Per anni ho vissuto come un automa. Mi sono sposata nel 1947. Un brav’uomo, un uomo gentile, un uomo che non mi ha mai fatto domande sulla guerra. Sapeva che ero stata prigioniera. Sapeva che avevo perso la mia famiglia, ma non voleva saperne di più. E io non volevo dirgli: “Abbiamo avuto tre figli, due maschi e una femmina. Li ho cresciuti con amore, con tenerezza, con tutta l’attenzione di cui ero capace.
Ma c’era sempre questa distanza, questo muro invisibile tra me e il resto del mondo, come se una parte di me fosse rimasta prigioniera, anche dopo la liberazione. I miei figli sono cresciuti, hanno riso, hanno giocato, hanno sognato il futuro e io li guardavo sorridendo. Ma in fondo al cuore pensavo a Margaot, a Eliane, a tutte quelle donne che non hanno mai avuto la possibilità di vivere, di amare, di diventare madri.
Perché proprio io? Perché sono sopravvissuta quando loro erano morti? Questa domanda mi odia giorno dopo giorno, notte dopo notte. Mi stava divorando dall’interno come un veleno lento. Di notte, facevo sempre lo stesso incubo. Sono nella vasca da bagno. L’acqua è così fredda che mi brucia. Non riesco a uscire. Le mie braccia non si muovono più. Le mie gambe sono paralizzate e Margaot è accanto a me in un’altra vasca, io la guardo con occhi vuoti, lei che mi accusa.
Mi chiede perché l’ho lasciata morire, perché non ho fatto niente per salvarla, perché sono qui viva mentre lei è morta. Mi sono svegliata sudata, in lacrime, con il cuore che batteva così forte che credevo stesse per esplodere. Mio marito a volte si sveglia e mi chiede cosa c’è che non va. Rispondo sempre la stessa cosa: niente, un brutto sogno.
E ho mentito perché dire la verità sarebbe stato troppo pesante per lui, per me, per tutti. Gli anni passavano, i decenni passavano. I miei figli diventavano adulti, si sposavano, avevano figli loro. La vita continuava. Ma una parte di me rimaneva congelata nel 1944, in questo freddo capannone, in questa vasca da bagno di ferro.
Nel 1960 si tenne a Parigi un processo contro alcuni funzionari di corte. Mi contattarono e mi chiesero se volessi testimoniare. Rifiutai, non potevo. L’idea di trovarmi di fronte a una sala piena di gente, di raccontare ciò che avevo vissuto, di rivivere tutto pubblicamente, era al di là delle mie forze.
Ma ho seguito il processo sui giornali. Ho letto le testimonianze delle altre sopravvissute e ho pianto. Ho pianto per tutte quelle donne i cui nomi non comparivano da nessuna parte. Ho pianto perché il mondo sembrava essersi già dimenticato, perché la vita continuava come se nulla fosse accaduto. Nel 1985, mio marito è morto. Per un attacco di cuore, all’improvviso, senza preavviso.
Ero vedova. I miei figli erano rimasti, trasferitisi in altre città, persino in altri paesi. Mi ritrovai sola. Di nuovo. È in quel momento che qualcosa è cambiato, che il silenzio è diventato insopportabile, che il peso di una testimonianza inespressa è diventato troppo pesante da portare. Per nove anni ho portato questa testimonianza da sola, rinchiusa nella mia memoria, prigioniera del mio stesso silenzio.

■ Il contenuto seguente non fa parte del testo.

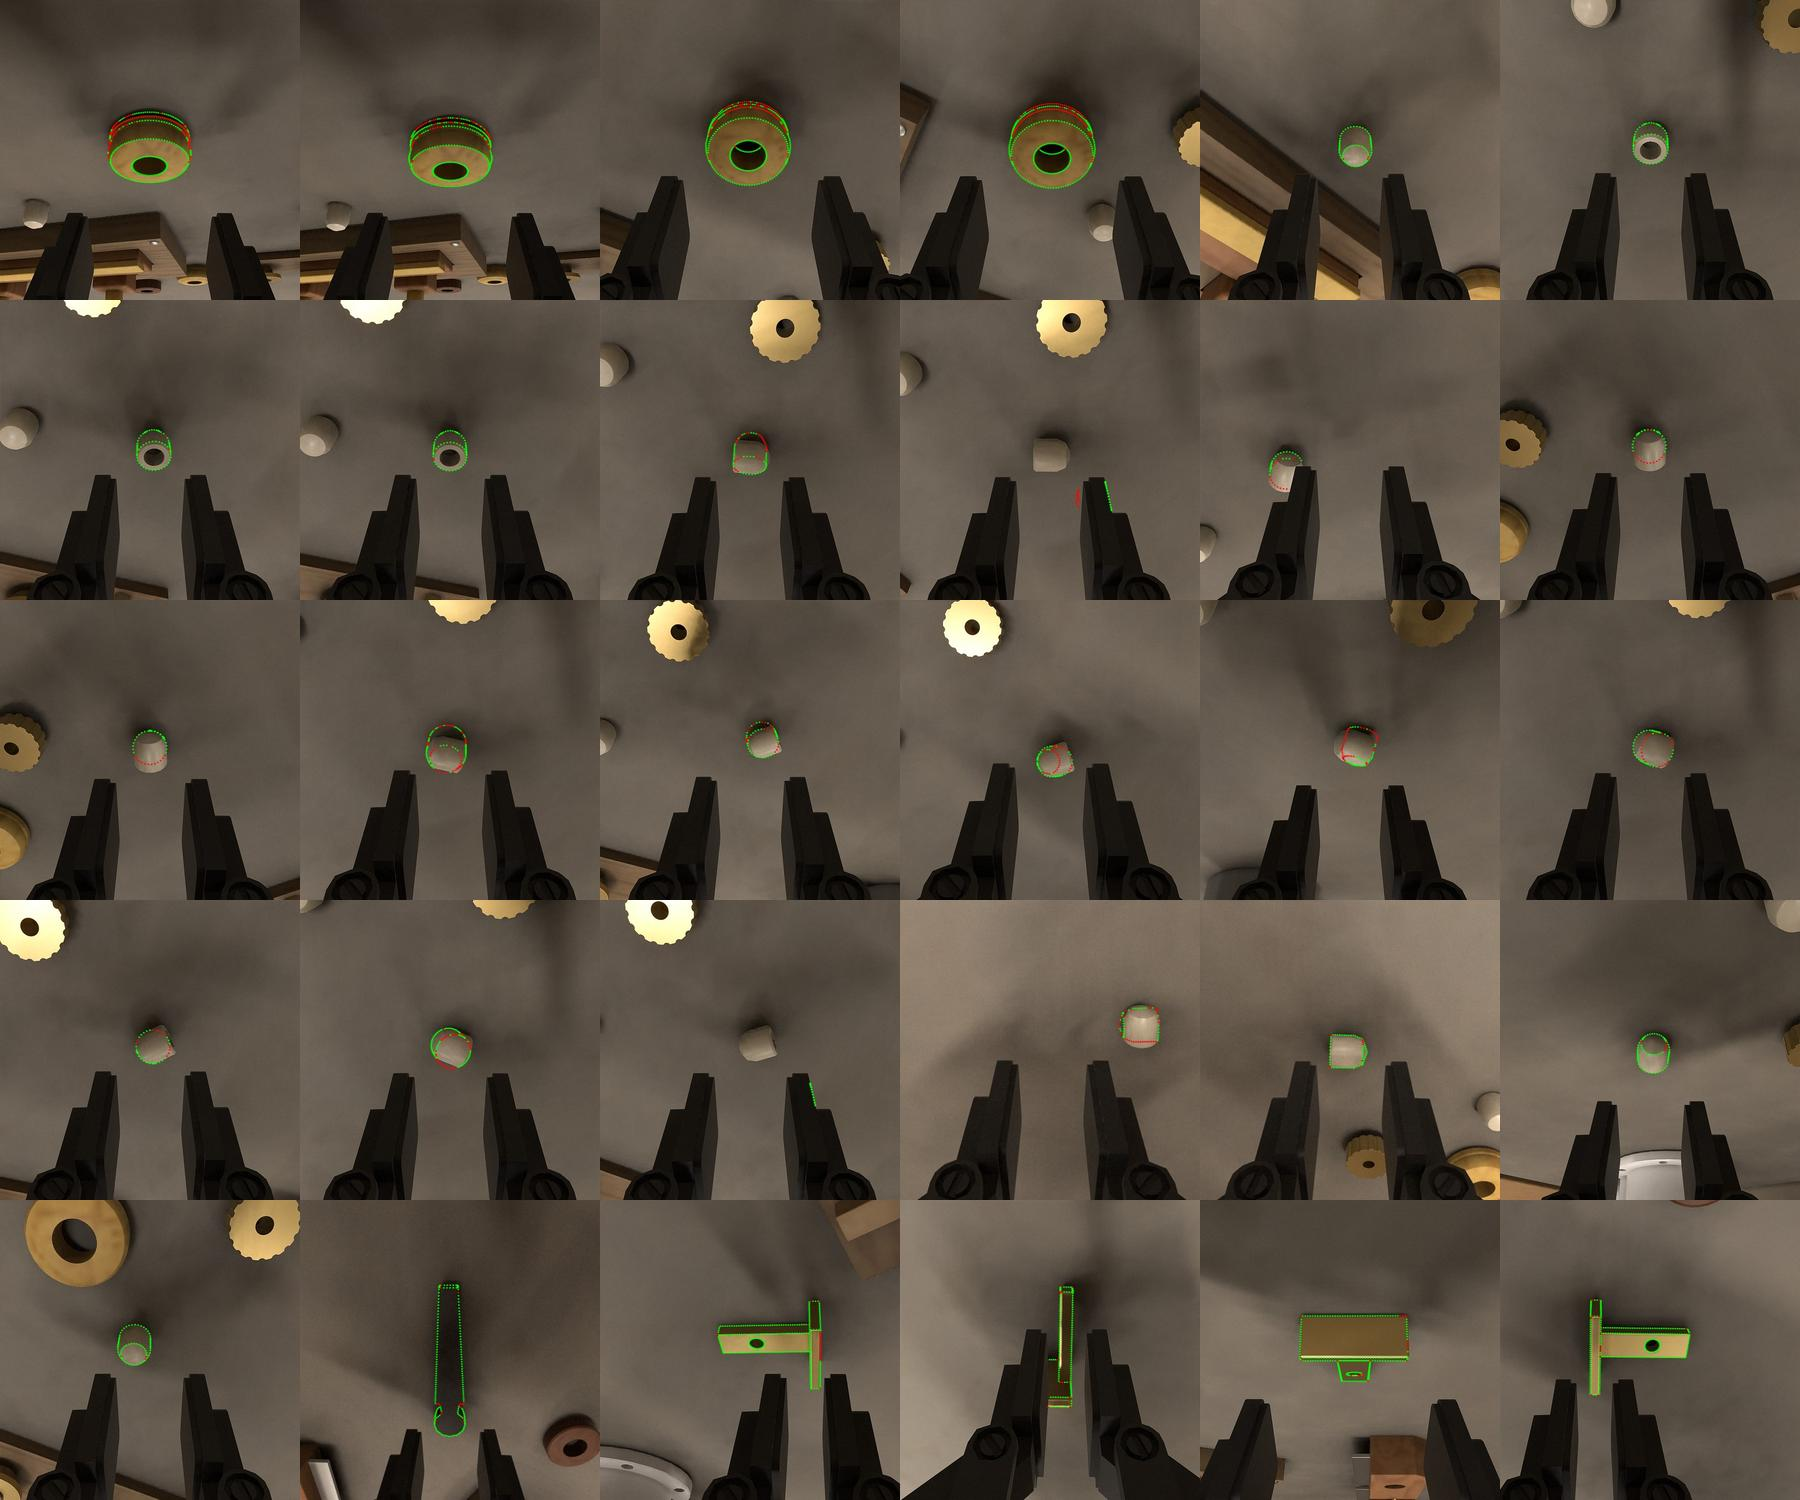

Ma un giorno, nel 2010, uno storico mi contattò. Si chiamava Julien Morau. Lavorava a un progetto di documentazione sui campi di internamento francesi durante la guerra. Era alla ricerca di sopravvissuti di Royal Place. Voleva che parlassi. Ho esitato a lungo, settimane, mesi. Mi dicevo che era troppo tardi, che a nessuno importava, che il mondo aveva voltato pagina da un pezzo.